Op-Ed: De-platforming works, but it won’t cure extremism
There is a chronic infection of
There is a chronic infection of extremism in the U.S., but “de-platforming” isn’t a miracle tonic
Renewed efforts to reign in online disinformation and extremism after the insurrectionist attack on the U.S. Capitol have prompted impassioned supporters of former President Donald Trump to ditch major social media giants in favor of smaller platforms offering scant, if any, content moderation. It presents new and novel challenges in the fight against extremism online.
In the immediate sense, de-platforming irrefutably works. It is often an effective tool that social media and tech companies can use to reduce the reach of extremist movements and hinder their ability to organize violent and hateful activities on a large scale. Recent acts of de-platforming weakened the loose coalition of Trump supporters and extremists held together by viral disinformation and falsehoods about the integrity of the 2020 election. It significantly reduced the volume of election disinformation on Twitter and frazzled extremists who may have otherwise organized around President Joe Biden’s inauguration.
Dozens of alternative tech platforms have waited ready for years to welcome de-platformed individuals and movements, betting that larger sites’ moderation against inflammatory content and disinformation was only a matter of time. Most are built with features that closely resemble the larger platforms that they anticipate will take de-platforming actions. Since the latest wave of bans, I have followed droves of digital nomads as they test-drive these obscure sites and debate among themselves whether they would be suitable new homes.
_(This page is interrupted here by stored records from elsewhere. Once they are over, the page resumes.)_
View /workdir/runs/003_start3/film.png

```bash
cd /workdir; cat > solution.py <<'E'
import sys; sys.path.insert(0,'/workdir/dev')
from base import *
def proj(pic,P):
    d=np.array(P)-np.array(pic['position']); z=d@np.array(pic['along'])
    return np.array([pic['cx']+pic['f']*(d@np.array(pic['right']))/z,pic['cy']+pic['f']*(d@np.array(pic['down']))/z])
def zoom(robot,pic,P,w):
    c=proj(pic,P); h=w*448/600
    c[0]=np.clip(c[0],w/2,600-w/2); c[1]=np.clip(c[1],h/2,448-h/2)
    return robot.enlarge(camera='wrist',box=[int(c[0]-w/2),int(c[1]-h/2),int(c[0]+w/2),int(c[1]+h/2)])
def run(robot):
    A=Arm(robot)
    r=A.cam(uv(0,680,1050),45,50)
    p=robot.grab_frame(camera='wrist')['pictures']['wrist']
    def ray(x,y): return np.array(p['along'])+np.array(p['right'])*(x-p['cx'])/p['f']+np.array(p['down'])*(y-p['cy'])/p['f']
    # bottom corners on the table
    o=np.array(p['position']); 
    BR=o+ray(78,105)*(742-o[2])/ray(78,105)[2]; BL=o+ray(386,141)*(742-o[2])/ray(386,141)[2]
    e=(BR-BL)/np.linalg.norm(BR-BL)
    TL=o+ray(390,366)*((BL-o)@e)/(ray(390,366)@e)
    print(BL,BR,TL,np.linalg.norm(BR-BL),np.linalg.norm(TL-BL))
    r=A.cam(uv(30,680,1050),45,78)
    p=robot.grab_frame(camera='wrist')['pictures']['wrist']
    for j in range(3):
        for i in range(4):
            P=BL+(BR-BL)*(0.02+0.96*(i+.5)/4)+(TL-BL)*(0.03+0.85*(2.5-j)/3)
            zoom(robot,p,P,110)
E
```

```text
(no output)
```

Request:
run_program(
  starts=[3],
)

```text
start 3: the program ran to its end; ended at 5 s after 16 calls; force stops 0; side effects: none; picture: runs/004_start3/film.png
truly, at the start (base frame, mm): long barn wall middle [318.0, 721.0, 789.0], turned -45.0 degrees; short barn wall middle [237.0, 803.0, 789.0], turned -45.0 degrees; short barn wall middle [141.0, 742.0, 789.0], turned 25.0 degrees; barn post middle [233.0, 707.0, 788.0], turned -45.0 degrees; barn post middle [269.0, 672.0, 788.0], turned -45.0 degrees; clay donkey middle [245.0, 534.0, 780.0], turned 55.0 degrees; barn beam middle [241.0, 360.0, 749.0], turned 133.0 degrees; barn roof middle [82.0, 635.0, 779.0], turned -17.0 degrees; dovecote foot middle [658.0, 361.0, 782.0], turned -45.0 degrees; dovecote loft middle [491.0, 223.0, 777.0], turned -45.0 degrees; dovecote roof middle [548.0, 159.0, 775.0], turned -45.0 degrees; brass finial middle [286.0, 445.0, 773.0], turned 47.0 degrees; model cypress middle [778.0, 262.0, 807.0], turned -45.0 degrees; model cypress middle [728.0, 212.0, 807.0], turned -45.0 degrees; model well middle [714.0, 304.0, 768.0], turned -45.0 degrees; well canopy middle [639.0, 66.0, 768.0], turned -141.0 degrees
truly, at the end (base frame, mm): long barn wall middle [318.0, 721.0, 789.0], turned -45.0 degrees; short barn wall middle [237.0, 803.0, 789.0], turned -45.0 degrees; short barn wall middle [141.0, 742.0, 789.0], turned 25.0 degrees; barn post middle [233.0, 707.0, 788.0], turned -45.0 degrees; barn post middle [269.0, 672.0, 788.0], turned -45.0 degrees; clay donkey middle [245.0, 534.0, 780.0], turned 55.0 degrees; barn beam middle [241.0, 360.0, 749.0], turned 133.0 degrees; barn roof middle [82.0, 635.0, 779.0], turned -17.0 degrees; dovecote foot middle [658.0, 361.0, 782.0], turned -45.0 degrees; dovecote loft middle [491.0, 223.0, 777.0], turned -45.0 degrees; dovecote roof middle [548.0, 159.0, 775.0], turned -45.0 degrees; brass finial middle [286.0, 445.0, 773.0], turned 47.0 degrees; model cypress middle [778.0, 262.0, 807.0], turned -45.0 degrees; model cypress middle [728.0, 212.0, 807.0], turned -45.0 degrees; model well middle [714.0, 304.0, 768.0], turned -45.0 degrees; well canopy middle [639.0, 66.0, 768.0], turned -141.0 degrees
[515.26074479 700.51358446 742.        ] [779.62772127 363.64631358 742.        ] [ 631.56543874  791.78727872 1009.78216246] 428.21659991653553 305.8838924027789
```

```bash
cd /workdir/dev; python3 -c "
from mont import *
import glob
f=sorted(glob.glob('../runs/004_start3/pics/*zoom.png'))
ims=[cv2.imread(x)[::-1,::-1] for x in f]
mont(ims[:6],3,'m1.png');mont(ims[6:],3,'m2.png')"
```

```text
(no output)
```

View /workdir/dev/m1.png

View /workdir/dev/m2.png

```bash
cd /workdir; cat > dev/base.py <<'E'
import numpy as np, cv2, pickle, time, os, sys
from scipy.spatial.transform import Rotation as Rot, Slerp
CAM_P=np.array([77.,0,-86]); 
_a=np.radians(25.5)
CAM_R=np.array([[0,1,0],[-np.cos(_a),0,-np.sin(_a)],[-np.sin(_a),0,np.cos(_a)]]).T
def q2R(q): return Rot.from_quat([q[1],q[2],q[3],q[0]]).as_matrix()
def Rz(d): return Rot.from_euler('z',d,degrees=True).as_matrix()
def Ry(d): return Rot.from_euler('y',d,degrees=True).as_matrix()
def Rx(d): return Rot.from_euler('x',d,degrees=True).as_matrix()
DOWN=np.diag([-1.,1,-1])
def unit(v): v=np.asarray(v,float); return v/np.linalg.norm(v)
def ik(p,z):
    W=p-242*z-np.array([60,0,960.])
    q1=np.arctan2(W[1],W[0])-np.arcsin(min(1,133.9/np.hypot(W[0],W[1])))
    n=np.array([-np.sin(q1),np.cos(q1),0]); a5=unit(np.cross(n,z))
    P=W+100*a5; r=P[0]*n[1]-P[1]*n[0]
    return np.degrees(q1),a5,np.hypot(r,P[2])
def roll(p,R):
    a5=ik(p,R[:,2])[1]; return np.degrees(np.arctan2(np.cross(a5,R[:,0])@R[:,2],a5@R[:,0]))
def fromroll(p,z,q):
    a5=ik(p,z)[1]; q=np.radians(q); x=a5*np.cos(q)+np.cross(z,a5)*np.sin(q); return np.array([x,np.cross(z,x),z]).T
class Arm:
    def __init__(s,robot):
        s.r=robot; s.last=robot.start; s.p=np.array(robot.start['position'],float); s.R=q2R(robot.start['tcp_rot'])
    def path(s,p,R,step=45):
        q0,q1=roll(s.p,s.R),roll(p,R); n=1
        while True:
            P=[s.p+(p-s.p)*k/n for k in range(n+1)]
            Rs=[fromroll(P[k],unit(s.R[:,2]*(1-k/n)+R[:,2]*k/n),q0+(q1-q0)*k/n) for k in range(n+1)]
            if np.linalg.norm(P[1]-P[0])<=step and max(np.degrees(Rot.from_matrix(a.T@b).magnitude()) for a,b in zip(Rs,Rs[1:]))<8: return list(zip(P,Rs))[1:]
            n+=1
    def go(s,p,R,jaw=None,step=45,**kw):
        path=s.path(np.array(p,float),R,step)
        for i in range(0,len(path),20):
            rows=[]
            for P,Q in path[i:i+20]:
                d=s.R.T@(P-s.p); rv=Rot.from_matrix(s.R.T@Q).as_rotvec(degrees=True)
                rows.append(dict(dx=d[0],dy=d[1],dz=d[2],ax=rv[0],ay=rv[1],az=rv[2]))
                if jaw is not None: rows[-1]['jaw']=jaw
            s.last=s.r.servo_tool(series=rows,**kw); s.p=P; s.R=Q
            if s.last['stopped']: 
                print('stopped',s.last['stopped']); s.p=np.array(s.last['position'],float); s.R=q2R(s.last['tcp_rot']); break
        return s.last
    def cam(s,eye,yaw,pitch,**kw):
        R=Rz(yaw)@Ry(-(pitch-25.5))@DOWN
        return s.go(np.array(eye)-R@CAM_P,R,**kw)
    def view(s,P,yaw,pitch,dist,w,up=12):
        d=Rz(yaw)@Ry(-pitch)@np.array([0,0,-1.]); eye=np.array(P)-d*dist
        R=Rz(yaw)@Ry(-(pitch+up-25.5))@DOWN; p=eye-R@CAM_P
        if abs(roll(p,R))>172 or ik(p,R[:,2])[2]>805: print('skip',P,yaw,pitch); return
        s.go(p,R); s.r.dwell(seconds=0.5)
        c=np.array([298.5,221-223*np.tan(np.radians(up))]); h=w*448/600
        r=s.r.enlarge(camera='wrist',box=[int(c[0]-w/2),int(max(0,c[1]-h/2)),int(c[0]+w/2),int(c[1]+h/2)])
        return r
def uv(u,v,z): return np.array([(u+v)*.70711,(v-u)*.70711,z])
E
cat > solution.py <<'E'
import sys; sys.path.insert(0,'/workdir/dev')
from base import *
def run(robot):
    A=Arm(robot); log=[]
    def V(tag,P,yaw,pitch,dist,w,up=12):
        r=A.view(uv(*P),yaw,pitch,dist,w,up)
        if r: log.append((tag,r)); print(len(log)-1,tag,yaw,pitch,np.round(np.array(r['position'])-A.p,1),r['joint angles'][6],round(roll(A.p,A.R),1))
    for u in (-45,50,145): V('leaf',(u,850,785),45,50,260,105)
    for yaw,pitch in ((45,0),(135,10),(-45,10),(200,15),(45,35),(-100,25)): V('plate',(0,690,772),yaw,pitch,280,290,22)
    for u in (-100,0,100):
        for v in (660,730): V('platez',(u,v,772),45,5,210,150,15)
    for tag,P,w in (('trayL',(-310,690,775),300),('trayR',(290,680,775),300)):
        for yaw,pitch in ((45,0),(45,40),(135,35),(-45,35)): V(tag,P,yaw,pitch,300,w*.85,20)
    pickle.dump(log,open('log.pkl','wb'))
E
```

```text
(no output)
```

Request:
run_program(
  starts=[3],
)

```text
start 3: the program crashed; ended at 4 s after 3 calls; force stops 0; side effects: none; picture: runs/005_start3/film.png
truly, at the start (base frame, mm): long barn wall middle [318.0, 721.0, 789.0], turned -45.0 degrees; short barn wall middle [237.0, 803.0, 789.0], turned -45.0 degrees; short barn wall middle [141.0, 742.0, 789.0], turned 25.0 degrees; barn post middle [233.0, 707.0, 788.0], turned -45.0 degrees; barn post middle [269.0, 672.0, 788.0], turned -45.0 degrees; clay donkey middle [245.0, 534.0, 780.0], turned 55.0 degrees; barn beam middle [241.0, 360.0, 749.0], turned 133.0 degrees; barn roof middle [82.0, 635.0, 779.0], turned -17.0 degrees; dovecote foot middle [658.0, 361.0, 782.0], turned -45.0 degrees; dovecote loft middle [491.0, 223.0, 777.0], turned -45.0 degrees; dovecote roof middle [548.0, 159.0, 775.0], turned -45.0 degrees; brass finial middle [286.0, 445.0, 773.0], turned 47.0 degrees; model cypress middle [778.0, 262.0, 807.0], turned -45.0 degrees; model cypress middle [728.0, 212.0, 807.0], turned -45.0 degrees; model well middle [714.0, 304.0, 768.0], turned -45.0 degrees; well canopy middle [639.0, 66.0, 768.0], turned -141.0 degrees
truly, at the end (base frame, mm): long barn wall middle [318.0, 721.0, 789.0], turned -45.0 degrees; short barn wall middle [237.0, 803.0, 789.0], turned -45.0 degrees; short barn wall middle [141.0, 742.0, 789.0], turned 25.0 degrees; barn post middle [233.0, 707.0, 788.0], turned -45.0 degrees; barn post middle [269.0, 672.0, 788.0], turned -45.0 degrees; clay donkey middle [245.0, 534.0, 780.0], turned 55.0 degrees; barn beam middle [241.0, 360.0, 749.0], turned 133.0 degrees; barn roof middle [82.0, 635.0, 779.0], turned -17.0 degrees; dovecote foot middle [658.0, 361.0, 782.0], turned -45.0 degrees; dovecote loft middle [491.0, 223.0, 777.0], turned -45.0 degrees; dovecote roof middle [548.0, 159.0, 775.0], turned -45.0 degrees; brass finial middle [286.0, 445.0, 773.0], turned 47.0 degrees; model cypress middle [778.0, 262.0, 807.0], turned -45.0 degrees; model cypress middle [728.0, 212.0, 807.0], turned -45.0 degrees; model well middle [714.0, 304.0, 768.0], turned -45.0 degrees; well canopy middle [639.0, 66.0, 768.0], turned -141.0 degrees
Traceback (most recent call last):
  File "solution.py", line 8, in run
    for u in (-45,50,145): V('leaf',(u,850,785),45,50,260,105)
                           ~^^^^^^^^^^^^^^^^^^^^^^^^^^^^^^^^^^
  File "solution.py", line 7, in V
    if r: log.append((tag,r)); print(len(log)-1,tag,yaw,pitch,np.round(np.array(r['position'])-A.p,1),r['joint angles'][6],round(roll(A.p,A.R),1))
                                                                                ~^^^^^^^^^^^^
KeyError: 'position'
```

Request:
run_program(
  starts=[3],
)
Although many far-right communities are now scattered, they will eventually settle on their next gathering spot. Parler was that destination until Amazon Web Services cut it off from its cloud hosting services after the U.S. Capitol insurrection. Although currently unclear whether Parler will ever return, a central site will inevitably fill its former place. And during this game of platform musical chairs, some smaller extremist groups may choose to hide out of public view for the indefinite future.
On many of these platforms, hardcore extremists have the home-field advantage. White supremacists and conspiracy theorists were among the first users to embrace so-called “alt-tech,” meaning that they are among the most fluent and established users in those communities. Some platforms, like Gab, have even appealed to those movements directly. Now hundreds of thousands of users, perhaps unknowingly, are joining platforms pre-seeded with forces that will seek to radicalize them further.
Already, white supremacists have targeted despondent and de-platformed QAnon believers struggling to rationalize why the outlandish prophecies of their movement have failed. A channel on Telegram styled to attract former Parler users has taken on increasingly radical tones. One of the largest Proud Boys affiliated Telegram groups has begun advocating for the neo-fascist Third Position political philosophy, explicitly urging coalition building with antisemites and white supremacists.
Most major social media companies’ de-platforming actions have been reactive to national tragedy and negative media attention, and those actions should not be mistaken for change. Platforms have failed to act proactively and comprehensively against the disinformation and extremism they have enabled, and the consequences of that failure are likely to follow the country for decades.
At this point, the time for prevention has passed. Tackling issues before they achieve viral spread will remain vital, but we will also need to contemplate a pathway to recovery, even if partial. Any real fix will require a multifaceted approach, combining transparent tech platform action, thoughtful policy changes, and accountability against malicious actors. Disinformation and extremism have inflicted a sickness in the United States that de-platforming alone simply will not heal and that no one approach can cure.
Jared Holt is Visiting Research Fellow with the Digital Forensic Research Lab.